Se le considera uno de los mejores pintores del arte moderno francés, un referente del movimiento postimpresionista, y eso que buena parte de su fama (y de sus ingresos económicos) los consiguió como cartelista de locales nocturnos parisinos, cuya vida a finales del siglo XIX quiso reflejar en sus obras.

Nacido en el seno de una familia noble, llegó al mundo en el castillo de Albi el 24 de noviembre de 1864 con el nombre de Henri Marie Raymond de Toulouse-Lautrec-Montfa y su pasión por el dibujo le llegó desde niño, cuando en sus cuadernos escolares trazaba bocetos de caballos, de sus familiares y de los paisajes que veía en torno al castillo familiar. Su talento no pasó desapercibido y un pintor amigo de su padre, René Princeteau, lo ayudó con algunas clases particulares.

Sus problemas óseos y un accidente a caballo que imposibilitaron que pudiera crecer más de metro y medio, con un cuerpo de apariencia desproporcionada, no le impidieron llevar una vida social normal.

Toulouse-Lautrec, en una fotografía. Paul Sescau

La separación de sus padres en 1881, cuando él todavía era menor de edad, tuvo mucha importancia en su futuro, porque su madre se lo llevó consigo a París. Allí constató que no le gustaba la enseñanza oficial y asistió a varios talleres con pintores de la época, como León Bonnat, un retratista de moda, y Fernand Cormon, en cuyo estudio conoció y entabló una buena amistad con Vincent van Gogh, a quien incluso retrató.

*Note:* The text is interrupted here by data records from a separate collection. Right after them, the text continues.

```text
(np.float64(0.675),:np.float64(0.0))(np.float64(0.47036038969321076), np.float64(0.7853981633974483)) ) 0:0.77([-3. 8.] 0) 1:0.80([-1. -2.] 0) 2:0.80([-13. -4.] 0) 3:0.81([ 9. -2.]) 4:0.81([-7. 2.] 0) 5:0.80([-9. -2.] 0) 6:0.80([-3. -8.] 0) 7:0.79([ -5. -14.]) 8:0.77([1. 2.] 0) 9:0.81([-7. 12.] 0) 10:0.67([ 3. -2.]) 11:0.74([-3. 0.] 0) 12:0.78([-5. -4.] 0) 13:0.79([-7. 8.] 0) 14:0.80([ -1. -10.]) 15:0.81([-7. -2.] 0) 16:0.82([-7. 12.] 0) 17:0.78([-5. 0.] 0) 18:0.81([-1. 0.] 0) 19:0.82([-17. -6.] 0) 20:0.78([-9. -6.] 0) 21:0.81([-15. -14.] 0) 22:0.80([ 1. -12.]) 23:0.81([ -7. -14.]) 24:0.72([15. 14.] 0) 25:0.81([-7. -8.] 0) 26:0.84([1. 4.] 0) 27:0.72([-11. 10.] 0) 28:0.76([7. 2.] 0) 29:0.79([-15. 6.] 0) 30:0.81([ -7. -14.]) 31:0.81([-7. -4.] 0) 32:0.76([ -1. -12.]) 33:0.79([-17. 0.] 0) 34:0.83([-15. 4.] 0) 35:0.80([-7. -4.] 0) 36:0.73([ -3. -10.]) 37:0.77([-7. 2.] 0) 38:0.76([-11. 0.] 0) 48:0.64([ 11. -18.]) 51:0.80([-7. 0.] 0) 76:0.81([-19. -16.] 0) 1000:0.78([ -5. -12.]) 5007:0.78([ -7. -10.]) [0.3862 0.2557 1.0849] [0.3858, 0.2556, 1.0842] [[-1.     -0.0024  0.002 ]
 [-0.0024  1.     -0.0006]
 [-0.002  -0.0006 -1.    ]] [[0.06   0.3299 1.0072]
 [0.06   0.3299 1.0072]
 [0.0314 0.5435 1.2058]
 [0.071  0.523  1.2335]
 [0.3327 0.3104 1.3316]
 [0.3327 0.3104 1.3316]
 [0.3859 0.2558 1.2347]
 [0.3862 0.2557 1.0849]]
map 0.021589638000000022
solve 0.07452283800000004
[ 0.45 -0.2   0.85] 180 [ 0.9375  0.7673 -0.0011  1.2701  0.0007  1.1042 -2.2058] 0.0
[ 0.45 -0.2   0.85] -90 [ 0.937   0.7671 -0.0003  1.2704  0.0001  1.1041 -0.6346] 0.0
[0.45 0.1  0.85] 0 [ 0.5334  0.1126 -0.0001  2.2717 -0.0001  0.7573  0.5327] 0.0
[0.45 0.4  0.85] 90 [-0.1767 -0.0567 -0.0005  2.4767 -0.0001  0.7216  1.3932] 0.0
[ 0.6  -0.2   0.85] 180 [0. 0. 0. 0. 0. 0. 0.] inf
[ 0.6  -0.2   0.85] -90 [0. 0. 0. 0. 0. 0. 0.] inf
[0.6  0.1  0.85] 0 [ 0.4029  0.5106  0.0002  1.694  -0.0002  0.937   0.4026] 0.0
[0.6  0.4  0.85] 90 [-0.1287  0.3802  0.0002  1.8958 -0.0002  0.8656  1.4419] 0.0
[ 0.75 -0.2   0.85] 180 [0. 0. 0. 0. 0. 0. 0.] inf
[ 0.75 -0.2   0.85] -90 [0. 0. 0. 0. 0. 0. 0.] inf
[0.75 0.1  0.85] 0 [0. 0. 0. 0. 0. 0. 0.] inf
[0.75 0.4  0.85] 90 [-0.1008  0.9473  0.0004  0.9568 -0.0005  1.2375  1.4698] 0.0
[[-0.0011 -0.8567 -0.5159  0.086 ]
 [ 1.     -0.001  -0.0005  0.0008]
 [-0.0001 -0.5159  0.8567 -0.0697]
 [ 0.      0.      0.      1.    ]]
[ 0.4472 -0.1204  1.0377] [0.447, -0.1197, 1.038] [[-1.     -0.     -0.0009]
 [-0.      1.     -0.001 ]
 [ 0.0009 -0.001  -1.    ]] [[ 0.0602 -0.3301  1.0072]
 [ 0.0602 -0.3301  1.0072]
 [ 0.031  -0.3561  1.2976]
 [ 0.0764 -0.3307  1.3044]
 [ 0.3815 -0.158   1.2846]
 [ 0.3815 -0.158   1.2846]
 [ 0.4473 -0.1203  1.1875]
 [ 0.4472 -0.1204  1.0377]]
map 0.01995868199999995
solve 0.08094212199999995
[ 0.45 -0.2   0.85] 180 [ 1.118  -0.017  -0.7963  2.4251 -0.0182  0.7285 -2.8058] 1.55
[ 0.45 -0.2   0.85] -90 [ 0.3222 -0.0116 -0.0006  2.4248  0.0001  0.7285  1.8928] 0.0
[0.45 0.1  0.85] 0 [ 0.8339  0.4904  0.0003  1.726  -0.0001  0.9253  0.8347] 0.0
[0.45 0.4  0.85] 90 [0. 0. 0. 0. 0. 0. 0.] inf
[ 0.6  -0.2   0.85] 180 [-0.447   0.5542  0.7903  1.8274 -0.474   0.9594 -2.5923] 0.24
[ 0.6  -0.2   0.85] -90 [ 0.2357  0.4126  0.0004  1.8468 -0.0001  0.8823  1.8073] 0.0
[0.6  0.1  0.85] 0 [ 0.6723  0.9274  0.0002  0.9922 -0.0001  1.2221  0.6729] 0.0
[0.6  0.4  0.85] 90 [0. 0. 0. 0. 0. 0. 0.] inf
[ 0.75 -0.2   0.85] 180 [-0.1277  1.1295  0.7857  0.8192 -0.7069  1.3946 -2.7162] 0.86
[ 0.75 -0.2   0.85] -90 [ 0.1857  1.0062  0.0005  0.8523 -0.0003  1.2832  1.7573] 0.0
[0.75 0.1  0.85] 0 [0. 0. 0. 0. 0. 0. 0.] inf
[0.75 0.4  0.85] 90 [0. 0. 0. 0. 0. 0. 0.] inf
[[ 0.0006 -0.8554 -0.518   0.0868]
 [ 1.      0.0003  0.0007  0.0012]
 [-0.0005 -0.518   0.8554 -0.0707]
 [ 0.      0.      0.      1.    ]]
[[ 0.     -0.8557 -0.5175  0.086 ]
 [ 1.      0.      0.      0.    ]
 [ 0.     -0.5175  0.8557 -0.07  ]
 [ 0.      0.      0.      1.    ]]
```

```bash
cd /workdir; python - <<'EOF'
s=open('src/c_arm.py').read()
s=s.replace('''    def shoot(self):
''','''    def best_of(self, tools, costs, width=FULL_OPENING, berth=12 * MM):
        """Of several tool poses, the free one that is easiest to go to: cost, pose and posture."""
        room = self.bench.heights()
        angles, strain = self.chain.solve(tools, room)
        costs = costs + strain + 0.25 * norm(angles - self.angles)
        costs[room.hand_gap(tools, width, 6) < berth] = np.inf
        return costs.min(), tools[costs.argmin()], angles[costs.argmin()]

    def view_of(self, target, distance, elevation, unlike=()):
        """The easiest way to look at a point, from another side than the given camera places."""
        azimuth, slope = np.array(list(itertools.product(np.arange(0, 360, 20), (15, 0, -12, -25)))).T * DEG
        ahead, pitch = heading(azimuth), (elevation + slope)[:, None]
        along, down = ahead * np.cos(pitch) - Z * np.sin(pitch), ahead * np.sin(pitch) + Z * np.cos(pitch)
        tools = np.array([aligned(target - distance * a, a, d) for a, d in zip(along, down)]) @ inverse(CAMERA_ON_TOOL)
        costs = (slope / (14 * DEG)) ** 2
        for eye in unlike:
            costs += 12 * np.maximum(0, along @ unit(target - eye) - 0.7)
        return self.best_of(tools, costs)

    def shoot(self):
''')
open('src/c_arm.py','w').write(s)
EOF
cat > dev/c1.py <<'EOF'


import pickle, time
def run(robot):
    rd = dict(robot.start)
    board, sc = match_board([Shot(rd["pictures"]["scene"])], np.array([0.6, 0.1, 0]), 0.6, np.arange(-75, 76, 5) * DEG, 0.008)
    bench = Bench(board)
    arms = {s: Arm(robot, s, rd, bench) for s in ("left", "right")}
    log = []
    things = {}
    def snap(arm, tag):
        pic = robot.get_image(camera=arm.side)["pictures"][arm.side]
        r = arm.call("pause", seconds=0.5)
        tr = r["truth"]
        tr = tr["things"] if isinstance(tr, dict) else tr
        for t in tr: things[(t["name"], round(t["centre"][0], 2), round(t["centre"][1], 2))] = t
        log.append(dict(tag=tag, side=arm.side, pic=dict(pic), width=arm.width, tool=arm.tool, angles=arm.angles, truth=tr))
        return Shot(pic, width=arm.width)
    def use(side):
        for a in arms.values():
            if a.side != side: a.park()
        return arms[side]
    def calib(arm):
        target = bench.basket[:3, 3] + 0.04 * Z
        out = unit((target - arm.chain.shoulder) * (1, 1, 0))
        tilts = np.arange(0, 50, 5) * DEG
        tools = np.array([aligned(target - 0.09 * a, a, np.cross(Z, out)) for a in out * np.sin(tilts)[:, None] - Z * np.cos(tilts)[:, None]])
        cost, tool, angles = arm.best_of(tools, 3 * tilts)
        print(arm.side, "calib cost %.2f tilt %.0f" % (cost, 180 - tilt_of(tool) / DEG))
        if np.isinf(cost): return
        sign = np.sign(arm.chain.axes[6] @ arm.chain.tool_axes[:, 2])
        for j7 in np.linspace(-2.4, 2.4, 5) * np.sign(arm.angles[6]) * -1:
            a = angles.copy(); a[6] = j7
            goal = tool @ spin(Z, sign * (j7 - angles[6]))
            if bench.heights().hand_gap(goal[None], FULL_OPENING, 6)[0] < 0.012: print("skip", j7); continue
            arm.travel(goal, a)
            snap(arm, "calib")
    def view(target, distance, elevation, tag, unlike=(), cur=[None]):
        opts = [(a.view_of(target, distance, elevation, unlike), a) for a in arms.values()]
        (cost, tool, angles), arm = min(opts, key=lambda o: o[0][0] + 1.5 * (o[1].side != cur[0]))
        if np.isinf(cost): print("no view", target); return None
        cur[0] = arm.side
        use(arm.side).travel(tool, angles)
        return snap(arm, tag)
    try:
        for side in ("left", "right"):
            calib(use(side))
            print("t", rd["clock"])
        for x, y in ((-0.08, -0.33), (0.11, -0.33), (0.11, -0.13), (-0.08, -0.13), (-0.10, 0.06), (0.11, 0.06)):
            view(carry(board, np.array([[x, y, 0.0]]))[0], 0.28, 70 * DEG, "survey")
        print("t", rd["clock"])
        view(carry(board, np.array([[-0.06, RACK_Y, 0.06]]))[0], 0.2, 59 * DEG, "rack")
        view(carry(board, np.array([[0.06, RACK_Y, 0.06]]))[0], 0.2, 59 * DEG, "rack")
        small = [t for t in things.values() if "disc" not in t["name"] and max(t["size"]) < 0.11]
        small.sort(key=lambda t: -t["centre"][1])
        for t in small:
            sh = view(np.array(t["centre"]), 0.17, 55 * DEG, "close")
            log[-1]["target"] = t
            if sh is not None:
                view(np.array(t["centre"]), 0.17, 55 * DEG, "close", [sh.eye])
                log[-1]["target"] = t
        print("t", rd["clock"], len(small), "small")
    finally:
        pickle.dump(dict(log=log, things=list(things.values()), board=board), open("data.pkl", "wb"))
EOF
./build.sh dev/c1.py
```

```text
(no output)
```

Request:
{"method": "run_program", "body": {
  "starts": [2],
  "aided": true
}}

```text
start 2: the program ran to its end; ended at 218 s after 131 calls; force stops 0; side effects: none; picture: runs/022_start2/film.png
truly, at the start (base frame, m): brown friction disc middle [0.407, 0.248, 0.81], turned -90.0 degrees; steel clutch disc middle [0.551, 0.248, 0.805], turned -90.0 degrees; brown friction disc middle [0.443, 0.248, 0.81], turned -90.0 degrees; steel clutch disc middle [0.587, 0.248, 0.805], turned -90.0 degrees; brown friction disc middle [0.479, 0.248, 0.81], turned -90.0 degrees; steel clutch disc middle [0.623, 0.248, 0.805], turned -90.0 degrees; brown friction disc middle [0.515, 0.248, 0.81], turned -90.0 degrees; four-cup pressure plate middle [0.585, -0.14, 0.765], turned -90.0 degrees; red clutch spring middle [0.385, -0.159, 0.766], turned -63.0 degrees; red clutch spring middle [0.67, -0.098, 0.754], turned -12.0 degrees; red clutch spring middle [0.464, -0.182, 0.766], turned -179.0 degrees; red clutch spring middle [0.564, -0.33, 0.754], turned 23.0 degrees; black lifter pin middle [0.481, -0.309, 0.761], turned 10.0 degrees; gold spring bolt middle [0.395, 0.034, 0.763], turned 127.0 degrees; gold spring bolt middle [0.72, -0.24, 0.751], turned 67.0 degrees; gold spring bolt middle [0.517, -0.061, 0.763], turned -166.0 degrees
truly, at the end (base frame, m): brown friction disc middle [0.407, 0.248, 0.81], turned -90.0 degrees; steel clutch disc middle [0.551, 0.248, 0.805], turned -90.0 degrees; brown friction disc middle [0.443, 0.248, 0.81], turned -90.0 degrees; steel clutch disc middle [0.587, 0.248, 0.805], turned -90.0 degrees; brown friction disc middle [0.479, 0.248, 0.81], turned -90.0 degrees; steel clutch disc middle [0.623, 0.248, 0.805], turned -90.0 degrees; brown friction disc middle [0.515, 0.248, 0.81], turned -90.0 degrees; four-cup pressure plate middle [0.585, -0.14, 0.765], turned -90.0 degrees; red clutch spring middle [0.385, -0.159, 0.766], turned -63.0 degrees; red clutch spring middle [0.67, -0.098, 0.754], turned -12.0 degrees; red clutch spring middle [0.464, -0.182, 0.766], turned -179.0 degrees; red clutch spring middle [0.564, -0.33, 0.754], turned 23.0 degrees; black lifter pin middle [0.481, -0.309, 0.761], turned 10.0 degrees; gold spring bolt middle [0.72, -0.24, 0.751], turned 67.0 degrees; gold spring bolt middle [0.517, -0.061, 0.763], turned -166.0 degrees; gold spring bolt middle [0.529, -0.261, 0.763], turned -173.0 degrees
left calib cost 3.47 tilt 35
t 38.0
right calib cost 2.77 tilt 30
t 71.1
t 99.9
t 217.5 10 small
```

Era una época en la que en el ambiente parisino se buscaba la superación de un impresionismo que a él no le interesó demasiado; es más, lo despreciaba. Nunca mostró predilección por el género del paisaje, y aseguraba que lo que verdaderamente importaba eran las personas. Así que siempre prefirió ambientes cerrados e iluminados por luz artificial, que le permitían jugar con los encuadres y los colores, con trazos rápidos y expresivos.

Poco interesado en los paisajes impresionistas, prefería centrarse en las personas y en los espacios cerrados.

Montmartre y los cabarets

Más aún cuando en 1884 se mudó a vivir al barrio de Montmartre, donde su minusvalía pasaba mucho más desapercibida y donde se aficionó a retratar (y a frecuentar) los cabarets, los prostíbulos, los teatros y las fiestas de todo tipo. La bohemia y sórdida noche parisina de aquel barrio daba para mucho, pero Toulouse-Lautrec tampoco descuidaba su trabajo. En Montmartre conoció a Edgar Degas, que le influyó tanto en estilo como en su gusto por los interiores, las bailarinas, en su caso las de cancán, y los personajes de circo, que se convirtieron en protagonistas habituales de sus obras.

También lo fueron las prostitutas (fue conocido también como “el pintor de las prostitutas”), a las que pintaba en su vida cotidiana; y los burgueses y poderosos, a los que gustaba ridiculizar por su hipocresía de rechazar en público los vicios y ambientes que frecuentaban en privado.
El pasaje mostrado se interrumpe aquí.